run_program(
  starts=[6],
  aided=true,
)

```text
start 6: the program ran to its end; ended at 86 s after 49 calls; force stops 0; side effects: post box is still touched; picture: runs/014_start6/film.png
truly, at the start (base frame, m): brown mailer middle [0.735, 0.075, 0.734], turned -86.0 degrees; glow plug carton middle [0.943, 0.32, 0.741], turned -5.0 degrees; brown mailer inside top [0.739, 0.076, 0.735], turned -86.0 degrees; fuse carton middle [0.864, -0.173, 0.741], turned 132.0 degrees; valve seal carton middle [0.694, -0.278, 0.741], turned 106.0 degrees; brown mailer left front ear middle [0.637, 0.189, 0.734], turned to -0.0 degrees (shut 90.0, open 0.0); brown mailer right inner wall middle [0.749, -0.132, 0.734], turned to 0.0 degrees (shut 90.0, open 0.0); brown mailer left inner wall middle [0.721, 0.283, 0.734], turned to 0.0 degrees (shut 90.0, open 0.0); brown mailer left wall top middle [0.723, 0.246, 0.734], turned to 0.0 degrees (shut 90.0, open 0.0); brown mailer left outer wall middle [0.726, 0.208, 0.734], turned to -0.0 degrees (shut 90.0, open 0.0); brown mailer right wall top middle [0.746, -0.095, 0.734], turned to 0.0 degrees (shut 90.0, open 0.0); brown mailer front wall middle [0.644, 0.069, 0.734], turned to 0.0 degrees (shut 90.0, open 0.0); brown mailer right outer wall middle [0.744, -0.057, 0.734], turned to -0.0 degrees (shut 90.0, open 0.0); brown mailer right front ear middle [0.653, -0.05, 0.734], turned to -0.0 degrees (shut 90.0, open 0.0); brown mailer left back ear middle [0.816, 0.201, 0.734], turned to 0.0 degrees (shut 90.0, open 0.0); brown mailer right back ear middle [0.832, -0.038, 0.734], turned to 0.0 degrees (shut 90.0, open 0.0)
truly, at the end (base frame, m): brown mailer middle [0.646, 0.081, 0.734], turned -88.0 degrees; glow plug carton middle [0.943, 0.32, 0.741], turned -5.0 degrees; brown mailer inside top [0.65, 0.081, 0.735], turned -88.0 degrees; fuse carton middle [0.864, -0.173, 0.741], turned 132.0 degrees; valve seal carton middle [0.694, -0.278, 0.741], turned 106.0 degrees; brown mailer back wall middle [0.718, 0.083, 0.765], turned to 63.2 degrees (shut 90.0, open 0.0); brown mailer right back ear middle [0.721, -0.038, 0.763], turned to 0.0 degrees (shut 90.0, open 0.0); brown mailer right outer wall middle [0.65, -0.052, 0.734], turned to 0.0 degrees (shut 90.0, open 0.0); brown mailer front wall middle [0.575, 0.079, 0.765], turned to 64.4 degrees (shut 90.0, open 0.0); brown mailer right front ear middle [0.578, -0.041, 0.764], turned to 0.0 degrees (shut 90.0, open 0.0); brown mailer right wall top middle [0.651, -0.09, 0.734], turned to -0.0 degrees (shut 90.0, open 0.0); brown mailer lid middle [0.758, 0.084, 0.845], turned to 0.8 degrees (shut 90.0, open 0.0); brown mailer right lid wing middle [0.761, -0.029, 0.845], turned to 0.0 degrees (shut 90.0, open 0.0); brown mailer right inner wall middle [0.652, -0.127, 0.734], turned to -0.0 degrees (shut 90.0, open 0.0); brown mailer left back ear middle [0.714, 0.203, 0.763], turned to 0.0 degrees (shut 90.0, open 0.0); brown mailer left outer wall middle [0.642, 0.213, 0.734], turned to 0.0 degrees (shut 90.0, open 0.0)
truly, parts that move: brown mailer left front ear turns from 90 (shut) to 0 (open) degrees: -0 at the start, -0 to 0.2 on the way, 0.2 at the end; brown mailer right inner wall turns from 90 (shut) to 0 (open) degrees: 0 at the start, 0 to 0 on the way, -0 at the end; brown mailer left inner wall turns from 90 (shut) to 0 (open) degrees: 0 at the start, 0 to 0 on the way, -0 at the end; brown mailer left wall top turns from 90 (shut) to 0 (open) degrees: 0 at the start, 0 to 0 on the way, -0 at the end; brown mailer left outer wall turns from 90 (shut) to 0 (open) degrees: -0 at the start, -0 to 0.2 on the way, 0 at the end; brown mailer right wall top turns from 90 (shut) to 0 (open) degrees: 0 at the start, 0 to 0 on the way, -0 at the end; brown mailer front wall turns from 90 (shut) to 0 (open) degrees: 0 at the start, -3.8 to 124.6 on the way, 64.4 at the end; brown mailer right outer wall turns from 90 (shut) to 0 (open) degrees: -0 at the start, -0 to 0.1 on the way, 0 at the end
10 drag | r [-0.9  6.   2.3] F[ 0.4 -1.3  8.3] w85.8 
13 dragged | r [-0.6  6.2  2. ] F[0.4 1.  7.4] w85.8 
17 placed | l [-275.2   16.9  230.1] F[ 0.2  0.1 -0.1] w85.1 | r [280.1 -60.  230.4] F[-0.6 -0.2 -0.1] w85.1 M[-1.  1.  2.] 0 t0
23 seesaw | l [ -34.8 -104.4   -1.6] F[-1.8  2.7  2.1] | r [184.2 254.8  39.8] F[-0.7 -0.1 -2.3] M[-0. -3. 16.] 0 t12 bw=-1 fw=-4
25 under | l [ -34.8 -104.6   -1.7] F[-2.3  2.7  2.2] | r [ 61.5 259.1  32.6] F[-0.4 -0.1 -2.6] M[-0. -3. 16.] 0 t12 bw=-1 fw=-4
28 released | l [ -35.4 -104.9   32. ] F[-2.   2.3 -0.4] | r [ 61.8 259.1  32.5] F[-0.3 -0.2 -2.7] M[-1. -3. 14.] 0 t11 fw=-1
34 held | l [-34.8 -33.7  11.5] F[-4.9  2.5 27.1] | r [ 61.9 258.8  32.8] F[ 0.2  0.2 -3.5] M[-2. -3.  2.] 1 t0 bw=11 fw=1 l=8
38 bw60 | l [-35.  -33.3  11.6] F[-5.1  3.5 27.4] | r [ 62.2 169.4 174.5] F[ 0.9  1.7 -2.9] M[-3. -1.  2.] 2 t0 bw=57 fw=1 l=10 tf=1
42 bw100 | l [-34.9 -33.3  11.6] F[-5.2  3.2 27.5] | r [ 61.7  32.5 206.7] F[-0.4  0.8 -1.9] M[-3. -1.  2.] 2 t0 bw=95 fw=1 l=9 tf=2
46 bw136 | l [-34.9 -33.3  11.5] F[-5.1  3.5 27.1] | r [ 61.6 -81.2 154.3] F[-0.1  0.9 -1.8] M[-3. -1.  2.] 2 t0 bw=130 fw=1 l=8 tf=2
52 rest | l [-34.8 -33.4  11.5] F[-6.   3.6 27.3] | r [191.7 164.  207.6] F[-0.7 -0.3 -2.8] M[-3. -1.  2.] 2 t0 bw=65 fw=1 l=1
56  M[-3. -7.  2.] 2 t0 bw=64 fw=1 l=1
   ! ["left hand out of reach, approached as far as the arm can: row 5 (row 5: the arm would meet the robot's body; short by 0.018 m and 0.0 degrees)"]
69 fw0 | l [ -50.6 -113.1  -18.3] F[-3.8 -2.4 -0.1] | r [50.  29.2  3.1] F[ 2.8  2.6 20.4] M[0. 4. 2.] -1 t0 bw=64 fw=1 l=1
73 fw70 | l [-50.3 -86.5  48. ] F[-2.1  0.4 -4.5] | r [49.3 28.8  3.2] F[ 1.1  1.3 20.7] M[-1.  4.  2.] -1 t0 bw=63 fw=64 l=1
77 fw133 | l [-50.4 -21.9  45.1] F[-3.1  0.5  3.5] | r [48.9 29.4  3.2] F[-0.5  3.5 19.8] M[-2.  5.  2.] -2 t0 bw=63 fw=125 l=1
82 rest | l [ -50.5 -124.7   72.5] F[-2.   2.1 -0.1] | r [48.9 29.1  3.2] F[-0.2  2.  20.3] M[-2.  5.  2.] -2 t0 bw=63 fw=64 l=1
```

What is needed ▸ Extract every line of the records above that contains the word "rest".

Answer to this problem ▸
52 rest | l [-34.8 -33.4  11.5] F[-6.   3.6 27.3] | r [191.7 164.  207.6] F[-0.7 -0.3 -2.8] M[-3. -1.  2.] 2 t0 bw=65 fw=1 l=1
82 rest | l [ -50.5 -124.7   72.5] F[-2.   2.1 -0.1] | r [48.9 29.1  3.2] F[-0.2  2.  20.3] M[-2.  5.  2.] -2 t0 bw=63 fw=64 l=1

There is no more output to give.